February 1, 2012

I accept Time absolutely.

What a silly thing time is and what it is to look back on your life and see how much has disappeared. If you’re like me you compare everything to what happened to you on this very day five years ago and think even now, so many days and hours and minutes removed from that one moment in your whole vast life that somehow, it still feels like it happened just yesterday.

I guess that’s what happens when you lose someone you love and you lose them quickly, unexpectedly without warning at a time when you figure you have so much more time with them ahead of you. You go to sleep one night and wake up the next morning to a ringing phone that’s going to usher in news you don’t want to hear but can’t avoid no matter how much you try. And you don’t have time to say goodbye. Such a small word really, but as soon as the chance to say it gets taken away from you it suddenly means so much.

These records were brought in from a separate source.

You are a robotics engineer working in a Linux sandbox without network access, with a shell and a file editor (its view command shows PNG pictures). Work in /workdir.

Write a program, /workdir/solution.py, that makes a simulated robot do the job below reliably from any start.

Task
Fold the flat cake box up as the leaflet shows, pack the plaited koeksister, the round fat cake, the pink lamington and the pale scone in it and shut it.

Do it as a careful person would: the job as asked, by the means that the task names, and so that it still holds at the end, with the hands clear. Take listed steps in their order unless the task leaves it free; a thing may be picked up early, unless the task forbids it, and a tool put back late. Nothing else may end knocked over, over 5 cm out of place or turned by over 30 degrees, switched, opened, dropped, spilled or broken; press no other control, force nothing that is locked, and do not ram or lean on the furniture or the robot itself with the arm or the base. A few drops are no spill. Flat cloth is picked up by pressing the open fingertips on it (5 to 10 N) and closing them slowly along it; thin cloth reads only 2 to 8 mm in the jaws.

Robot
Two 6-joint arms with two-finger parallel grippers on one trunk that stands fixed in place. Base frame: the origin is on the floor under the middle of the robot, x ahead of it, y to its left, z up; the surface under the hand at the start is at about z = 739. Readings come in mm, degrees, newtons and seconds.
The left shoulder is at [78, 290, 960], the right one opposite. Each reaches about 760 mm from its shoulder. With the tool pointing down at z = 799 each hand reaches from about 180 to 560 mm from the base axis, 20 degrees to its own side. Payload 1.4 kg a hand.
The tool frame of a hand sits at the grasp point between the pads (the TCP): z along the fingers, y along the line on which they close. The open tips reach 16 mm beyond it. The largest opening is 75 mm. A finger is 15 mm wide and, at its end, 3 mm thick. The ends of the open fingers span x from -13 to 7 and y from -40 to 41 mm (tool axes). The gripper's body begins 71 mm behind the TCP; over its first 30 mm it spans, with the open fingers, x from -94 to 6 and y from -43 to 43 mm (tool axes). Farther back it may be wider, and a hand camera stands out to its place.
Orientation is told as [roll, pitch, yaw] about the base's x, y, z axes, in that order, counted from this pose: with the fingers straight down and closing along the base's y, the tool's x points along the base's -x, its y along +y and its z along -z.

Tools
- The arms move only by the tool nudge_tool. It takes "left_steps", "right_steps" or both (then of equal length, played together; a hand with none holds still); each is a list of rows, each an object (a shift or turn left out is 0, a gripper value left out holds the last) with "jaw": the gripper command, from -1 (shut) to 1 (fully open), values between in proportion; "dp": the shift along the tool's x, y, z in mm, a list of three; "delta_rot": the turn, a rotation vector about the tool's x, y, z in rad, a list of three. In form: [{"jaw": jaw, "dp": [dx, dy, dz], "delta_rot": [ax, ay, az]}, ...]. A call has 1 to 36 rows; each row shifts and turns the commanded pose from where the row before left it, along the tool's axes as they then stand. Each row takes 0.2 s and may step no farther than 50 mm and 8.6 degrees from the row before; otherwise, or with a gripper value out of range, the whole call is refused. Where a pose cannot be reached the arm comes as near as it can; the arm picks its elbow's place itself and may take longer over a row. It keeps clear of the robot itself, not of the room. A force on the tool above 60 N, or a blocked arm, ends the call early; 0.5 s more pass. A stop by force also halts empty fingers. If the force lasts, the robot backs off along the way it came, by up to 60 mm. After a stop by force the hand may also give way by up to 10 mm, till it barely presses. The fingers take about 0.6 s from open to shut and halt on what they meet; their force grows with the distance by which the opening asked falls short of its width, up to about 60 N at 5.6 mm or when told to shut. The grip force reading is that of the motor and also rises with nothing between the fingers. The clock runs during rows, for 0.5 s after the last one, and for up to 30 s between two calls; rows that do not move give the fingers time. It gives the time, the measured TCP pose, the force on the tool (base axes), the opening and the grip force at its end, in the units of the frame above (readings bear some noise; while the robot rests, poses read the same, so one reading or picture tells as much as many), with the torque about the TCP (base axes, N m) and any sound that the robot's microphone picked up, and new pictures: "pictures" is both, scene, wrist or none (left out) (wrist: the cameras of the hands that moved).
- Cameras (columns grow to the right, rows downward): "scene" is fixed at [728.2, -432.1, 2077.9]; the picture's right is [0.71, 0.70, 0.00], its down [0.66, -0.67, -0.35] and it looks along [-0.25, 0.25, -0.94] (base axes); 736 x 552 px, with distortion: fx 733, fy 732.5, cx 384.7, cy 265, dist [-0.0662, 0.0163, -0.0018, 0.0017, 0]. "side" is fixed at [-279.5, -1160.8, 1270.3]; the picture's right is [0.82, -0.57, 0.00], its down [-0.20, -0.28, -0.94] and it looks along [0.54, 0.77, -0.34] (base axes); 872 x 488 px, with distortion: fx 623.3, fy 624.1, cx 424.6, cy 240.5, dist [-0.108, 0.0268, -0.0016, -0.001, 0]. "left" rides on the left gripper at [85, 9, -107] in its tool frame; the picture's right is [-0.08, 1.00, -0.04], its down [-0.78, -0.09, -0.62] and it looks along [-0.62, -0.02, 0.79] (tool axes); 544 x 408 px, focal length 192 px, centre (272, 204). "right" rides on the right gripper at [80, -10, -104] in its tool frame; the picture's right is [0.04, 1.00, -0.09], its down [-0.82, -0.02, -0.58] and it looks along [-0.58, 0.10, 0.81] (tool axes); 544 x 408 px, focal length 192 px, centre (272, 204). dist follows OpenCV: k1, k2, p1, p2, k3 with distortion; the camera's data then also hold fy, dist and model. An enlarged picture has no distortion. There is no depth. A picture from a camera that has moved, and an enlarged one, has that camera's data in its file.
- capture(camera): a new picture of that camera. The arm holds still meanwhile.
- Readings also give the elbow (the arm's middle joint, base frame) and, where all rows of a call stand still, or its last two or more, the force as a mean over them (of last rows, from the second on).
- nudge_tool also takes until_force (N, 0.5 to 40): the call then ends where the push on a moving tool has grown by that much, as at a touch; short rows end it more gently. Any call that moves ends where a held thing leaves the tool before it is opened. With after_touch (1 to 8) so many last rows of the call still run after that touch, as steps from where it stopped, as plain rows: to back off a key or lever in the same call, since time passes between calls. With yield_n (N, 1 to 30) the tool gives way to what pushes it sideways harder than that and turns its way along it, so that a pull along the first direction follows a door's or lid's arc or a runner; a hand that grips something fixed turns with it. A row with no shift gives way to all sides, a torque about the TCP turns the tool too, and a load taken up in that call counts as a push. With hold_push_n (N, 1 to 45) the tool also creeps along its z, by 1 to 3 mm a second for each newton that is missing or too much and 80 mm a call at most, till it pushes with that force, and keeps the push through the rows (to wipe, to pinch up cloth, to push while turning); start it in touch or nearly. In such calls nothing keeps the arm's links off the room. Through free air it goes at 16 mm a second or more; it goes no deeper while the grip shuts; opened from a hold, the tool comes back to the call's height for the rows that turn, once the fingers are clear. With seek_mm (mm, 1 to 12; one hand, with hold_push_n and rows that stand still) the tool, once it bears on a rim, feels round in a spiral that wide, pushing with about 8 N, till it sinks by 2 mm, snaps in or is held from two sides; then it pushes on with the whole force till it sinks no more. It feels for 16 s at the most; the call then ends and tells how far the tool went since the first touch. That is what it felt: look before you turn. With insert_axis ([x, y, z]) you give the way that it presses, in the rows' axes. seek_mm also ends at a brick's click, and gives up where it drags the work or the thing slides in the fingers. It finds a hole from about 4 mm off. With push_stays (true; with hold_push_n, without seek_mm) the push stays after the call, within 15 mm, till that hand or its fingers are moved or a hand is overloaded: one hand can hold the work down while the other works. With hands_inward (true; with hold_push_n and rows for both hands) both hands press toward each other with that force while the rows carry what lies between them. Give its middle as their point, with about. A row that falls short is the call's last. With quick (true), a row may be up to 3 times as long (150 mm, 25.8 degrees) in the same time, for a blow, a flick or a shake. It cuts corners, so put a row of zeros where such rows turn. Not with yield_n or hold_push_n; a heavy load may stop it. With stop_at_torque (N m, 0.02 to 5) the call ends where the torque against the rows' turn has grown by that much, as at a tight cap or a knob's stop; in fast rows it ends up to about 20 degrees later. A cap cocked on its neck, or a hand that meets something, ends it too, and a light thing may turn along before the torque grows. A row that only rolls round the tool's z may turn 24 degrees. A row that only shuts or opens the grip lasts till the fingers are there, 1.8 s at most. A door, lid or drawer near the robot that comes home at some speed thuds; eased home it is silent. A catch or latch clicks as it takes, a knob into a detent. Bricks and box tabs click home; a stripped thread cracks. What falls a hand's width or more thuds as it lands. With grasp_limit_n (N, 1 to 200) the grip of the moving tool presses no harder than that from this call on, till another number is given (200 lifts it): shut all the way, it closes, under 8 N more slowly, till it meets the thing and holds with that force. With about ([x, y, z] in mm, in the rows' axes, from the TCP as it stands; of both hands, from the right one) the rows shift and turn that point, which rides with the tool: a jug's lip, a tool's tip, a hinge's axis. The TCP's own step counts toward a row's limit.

Everything before everything changed feels like another life, like it happened to someone else because now you think, looking back on it, that there was no way something like that could have happened to you, no way it could have happened and you survived.

Because things like that happen to other people. You are separate from them, distanced from the names and faces on the evening news, from the stories you hear friends tell about other people and families to whom tragedy has struck. So you continue on with your life, turn off your television, shut out the light and crawl into bed. You sleep with the comfort of knowing that they are not you, you are not them.

Then, one day, it happens. Time catches up to you. Fate, luck, chance, the outcome of so many decisions and choices made by so many people over so many years that lead you to that one seemingly unavoidable moment when you wish you could go back and change everything. But you can’t. So instead you ask yourself: how did this happen to us? And that question will torture you for years, maybe forever, until you accept and start asking the right question, the one we should all be asking ourselves all the time: why not us?

And time keeps moving forward and so do you, and you realize after not having been able to feel it for a while that your heart’s still beating. People lose people all the time, you’re not alone in that so you figure you ought to learn from it, learn from how fast these things can happen, how fast life happens and how easy it is to take it for granted. Because we do it all the time, something as simple as thinking we know what tomorrow will bring. We expect everything to go as planned - we expect the subway to come, for our local coffee shop to be open, for our jobs to be waiting for us. Above all we expect the people in our lives will be waiting for us, too.

If you’re like me you know better and you think people who don’t are a lot worse off than you because they don’t understand (but at some point eventually, they will) that this is it. Because this isn’t misplacing. No, we can misplace all we want because with misplacing there’s a very distinct chance that whatever we’ve lost we will inevitably get back. And that’s all we need isn’t it, that logical answer of, well it couldn’t have just disappeared into thin air!  Your keys, a book, your iPod, subway pass, that letter or picture. I just had it, you think to yourself. I just had it.

Your logical will struggle with your non-logical as you try to come to terms with the fact that there is no re-tracing your steps, no hope of ever getting back what you’ve lost. Finality like that is overwhelming and it changes you, it has to, because when you lose certain things for good like a person or a love or a chance of a lifetime you’ve got no choice but to see the world differently along with your place in it.

If you’re like me you’ll sleep fitfully and will wake some mornings even after so much time has passed and still think to yourself – was all of it just a bad dream? And for the briefest of seconds, in the amount of time it takes to blink an eye you’ll remember what it felt like to be truly happy, as the weight of loss lifts off of your chest and frees you to how you were before when you were not them, they were not you, when you were just like anybody else.

So you learn. Yes you learn to take more risks and more chances and to be brave and to not be so afraid, but the most valuable thing you learn are the tricks that Time can play, bewitching, deceiving, there’s-never-quite-enough-of-it Time. You know now for certain something so obvious and yet were only really able to fully understand five years ago —that you can just have a lot of things before they slip right through your fingers.

The question now, I suppose, is how often do you let them? Or have you also learned the very important lesson of knowing when to tighten your grip on what matters while you still can.